Une nouvelle directive dite CSRD sur le reporting en matière de durabilité des entreprises vient d’être adoptée par le parlement européen. Dans quel contexte intervient-elle ?
Depuis plusieurs années, les grandes entreprises et les sociétés cotées doivent publier des informations extra-financières, via ce qu’on appelle en France une déclaration de performance extra-financière. Il s’agissait en l’occurrence de la transposition de la directive européenne NFRD (Non financial reporting directive, adoptée en 2014 et révisée en 2016, NDLR) laquelle donnait l’option aux États membres de décider de faire vérifier ces rapports RSE extra-financiers. À l’époque, la France avait opté pour la vérification obligatoire par un organisme tiers indépendant (OTI) accrédité par le Cofrac. Près d’une trentaine d’OTI ont été accrédités dont 90% sont des cabinets de commissariat aux comptes, aux côtés de Socotec et de Bureau Veritas. La vérification des données extra-financières était donc déjà dans notre champ d’intervention par ce biais-là.
Cette directive européenne vient d’être révisée par la directive CSRD (Corporate sustainability reporting directive). On ne parle plus désormais de sujets non financiers mais de durabilité. En conséquence, le contenu évolue de manière assez significative. Auparavant, le rapport était centré principalement sur la responsabilité sociétale des entreprises, le social et l’environnemental, alors que le nouveau rapport de durabilité intègre désormais la notion de gouvernance. Cette nouvelle directive impose également la vérification de ces informations par un auditeur légal. Ce qui change pas mal de chose : elle vise en effet spécifiquement un auditeur légal. Reste à savoir cependant ce que décidera le gouvernement français à cet égard, soit qu’il réservera cette mission uniquement à l’auditeur légal soit qu’il l’ouvrira à d’autres organismes par le biais d’une accréditation par le Cofrac.

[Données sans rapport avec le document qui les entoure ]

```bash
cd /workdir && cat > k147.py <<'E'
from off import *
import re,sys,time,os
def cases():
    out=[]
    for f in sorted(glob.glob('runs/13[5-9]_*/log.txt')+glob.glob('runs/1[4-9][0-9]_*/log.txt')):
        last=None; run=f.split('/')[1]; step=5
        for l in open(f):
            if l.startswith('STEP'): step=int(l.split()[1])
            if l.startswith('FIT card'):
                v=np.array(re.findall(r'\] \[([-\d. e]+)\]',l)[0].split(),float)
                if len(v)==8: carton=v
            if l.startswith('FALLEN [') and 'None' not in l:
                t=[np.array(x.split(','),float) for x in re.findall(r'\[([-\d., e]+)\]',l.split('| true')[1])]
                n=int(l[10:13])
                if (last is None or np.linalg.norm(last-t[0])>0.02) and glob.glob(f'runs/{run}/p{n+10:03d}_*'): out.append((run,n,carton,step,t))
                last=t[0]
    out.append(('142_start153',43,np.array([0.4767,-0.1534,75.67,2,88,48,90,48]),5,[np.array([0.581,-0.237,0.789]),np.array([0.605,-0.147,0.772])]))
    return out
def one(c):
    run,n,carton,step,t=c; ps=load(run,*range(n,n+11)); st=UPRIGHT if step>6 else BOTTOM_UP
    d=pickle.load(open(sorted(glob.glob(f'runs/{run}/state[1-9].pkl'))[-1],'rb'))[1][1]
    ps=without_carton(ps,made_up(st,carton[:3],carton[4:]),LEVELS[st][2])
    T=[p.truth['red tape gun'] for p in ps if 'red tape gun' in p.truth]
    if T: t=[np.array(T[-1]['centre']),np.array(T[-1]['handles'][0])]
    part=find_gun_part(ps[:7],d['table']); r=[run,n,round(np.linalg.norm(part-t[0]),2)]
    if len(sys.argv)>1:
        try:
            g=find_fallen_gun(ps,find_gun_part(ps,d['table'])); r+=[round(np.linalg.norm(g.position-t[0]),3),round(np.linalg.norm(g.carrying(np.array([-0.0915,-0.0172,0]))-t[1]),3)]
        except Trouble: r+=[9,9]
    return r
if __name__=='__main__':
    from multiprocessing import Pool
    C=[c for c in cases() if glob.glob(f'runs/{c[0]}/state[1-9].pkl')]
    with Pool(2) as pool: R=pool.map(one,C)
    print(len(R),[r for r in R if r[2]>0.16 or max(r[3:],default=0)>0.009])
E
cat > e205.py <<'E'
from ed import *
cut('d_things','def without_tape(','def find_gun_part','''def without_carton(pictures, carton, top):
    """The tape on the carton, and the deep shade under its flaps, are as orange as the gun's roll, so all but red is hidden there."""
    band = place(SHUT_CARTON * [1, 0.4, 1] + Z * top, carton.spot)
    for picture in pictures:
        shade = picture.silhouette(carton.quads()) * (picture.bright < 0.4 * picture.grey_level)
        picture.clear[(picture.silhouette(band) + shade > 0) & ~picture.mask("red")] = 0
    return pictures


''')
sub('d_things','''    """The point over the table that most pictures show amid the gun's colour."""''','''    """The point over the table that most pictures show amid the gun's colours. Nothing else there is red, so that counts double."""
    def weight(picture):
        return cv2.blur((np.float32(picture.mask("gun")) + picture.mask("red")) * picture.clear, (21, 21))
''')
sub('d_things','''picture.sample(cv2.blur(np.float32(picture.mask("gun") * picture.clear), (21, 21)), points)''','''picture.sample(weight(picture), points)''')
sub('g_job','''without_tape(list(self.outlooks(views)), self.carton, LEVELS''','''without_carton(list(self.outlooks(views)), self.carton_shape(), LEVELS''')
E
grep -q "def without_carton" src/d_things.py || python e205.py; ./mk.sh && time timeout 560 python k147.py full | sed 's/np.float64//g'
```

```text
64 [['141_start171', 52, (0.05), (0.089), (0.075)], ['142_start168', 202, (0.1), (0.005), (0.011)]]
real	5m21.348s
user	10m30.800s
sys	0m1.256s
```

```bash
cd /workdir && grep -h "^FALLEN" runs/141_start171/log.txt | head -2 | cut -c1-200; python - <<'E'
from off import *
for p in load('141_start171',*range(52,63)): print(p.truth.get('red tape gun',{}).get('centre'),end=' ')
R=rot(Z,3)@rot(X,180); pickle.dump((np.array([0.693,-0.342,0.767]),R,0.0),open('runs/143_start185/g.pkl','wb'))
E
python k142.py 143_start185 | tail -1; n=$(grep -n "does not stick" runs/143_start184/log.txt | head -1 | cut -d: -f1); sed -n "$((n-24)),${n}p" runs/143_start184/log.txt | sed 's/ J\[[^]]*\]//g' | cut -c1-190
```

Qu’est ce que cette directive CSRD change pour les commissaires aux comptes ?
Cela représente une extension significative de notre sphère d’intervention, notamment parce que cette directive élargit son champ d’application. Jusqu’à maintenant étaient concernées les sociétés cotées et les grandes entreprises qui dépassaient un seuil de 500 salariés au niveau consolidé et 100 M€ de total bilan ou de chiffre d’affaires. Par ailleurs, seules les sociétés anonymes entraient dans le champ de la directive. Or, aujourd’hui on trouve de nombreuses SAS à la tête de groupes qui dépassent ces seuils, lesquelles, du coup, ne sont pas soumises à cette obligation de publication et de vérification. La directive CSRD concerne désormais toutes les sociétés commerciales qui dépassent deux des trois seuils suivants : 250 salariés, 20 M€ de total bilan et 40 M€ de chiffre d’affaires. On estime, au niveau européen, que 50 000 entreprises seront concernées contre 11 700 auparavant.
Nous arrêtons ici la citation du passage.